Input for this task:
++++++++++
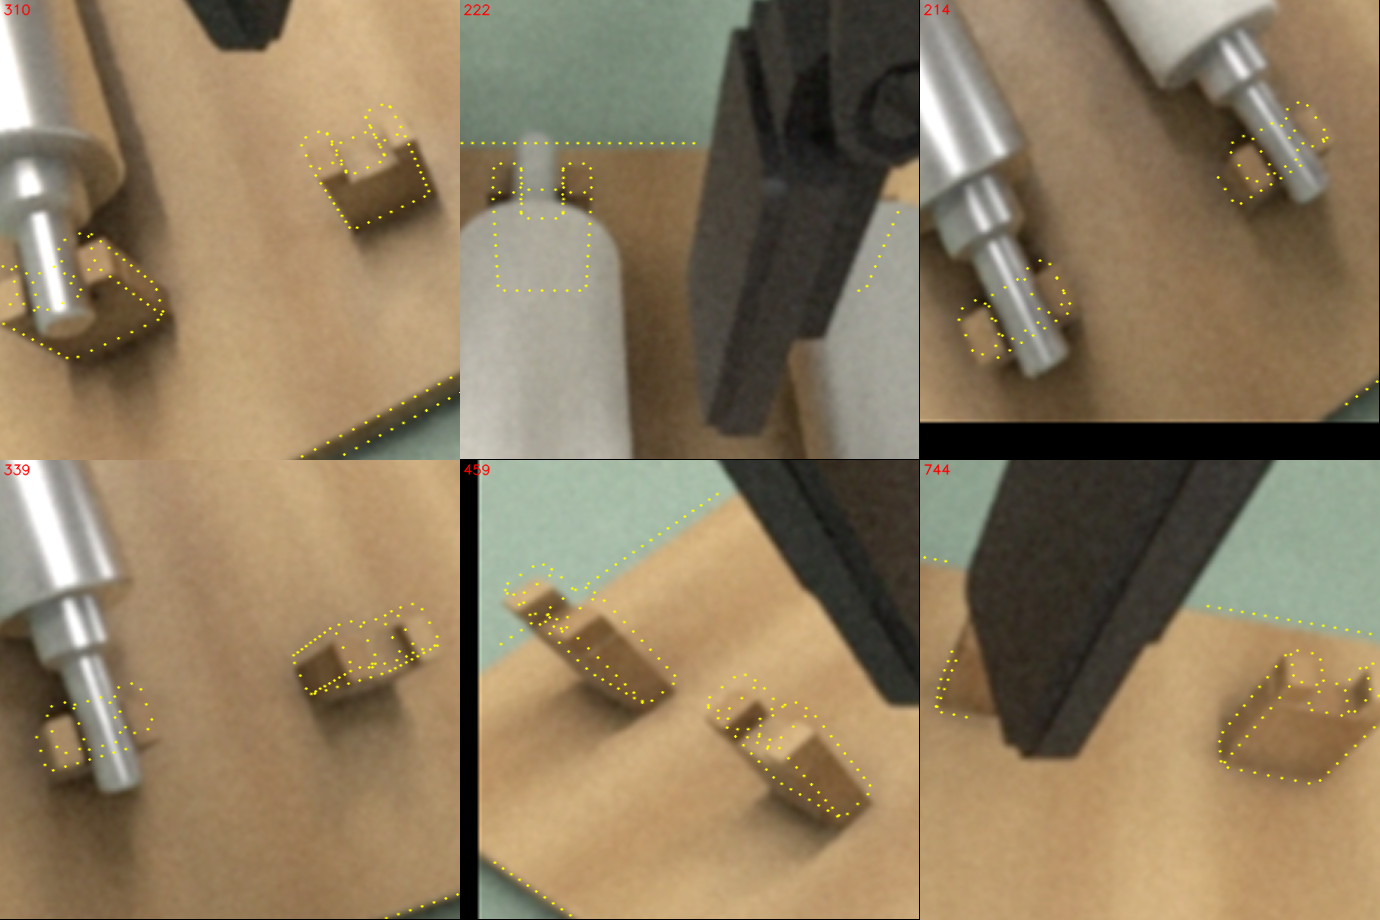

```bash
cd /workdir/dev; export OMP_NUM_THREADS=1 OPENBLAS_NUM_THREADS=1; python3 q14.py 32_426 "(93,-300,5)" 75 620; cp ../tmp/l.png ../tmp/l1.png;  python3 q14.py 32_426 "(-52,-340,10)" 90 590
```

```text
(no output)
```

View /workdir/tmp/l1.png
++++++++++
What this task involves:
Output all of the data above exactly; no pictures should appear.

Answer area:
```bash
cd /workdir/dev; export OMP_NUM_THREADS=1 OPENBLAS_NUM_THREADS=1; python3 q14.py 32_426 "(93,-300,5)" 75 620; cp ../tmp/l.png ../tmp/l1.png;  python3 q14.py 32_426 "(-52,-340,10)" 90 590
```

```text
(no output)
```

View /workdir/tmp/l1.png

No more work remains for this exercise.